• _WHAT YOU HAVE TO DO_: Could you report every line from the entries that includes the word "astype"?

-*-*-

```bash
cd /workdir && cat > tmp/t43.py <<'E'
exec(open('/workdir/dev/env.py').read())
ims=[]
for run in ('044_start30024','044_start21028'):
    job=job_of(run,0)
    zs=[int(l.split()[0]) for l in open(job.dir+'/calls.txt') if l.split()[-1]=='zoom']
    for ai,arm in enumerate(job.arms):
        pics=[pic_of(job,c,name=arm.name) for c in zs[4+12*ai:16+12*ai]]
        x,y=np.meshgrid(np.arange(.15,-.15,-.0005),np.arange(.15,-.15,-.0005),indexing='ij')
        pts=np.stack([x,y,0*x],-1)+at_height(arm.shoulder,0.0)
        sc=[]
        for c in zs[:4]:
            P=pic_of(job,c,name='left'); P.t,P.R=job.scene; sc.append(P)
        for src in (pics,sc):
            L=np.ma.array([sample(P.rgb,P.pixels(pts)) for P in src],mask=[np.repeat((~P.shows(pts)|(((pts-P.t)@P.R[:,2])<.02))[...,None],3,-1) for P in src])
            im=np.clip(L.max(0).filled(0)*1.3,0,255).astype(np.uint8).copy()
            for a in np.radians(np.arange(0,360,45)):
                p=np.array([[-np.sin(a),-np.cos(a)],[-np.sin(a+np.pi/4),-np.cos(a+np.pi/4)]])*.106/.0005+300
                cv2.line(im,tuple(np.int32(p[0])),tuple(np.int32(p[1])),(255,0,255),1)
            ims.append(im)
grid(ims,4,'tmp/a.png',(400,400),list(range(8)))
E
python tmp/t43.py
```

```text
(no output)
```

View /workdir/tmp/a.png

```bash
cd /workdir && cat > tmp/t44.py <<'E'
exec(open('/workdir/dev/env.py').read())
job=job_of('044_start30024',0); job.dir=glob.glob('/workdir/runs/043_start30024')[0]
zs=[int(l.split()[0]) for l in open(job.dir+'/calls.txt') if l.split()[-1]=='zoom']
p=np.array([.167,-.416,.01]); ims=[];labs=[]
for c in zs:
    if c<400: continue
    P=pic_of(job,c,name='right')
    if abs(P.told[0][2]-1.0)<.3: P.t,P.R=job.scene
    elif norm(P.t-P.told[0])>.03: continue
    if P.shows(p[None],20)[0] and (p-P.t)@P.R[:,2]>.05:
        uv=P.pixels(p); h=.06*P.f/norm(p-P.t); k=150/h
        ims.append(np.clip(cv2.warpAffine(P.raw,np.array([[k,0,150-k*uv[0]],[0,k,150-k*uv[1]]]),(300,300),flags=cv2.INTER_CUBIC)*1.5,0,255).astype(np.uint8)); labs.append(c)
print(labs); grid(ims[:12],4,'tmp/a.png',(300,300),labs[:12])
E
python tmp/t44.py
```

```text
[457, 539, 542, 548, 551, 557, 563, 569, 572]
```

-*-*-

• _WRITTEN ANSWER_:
            im=np.clip(L.max(0).filled(0)*1.3,0,255).astype(np.uint8).copy()
        ims.append(np.clip(cv2.warpAffine(P.raw,np.array([[k,0,150-k*uv[0]],[0,k,150-k*uv[1]]]),(300,300),flags=cv2.INTER_CUBIC)*1.5,0,255).astype(np.uint8)); labs.append(c)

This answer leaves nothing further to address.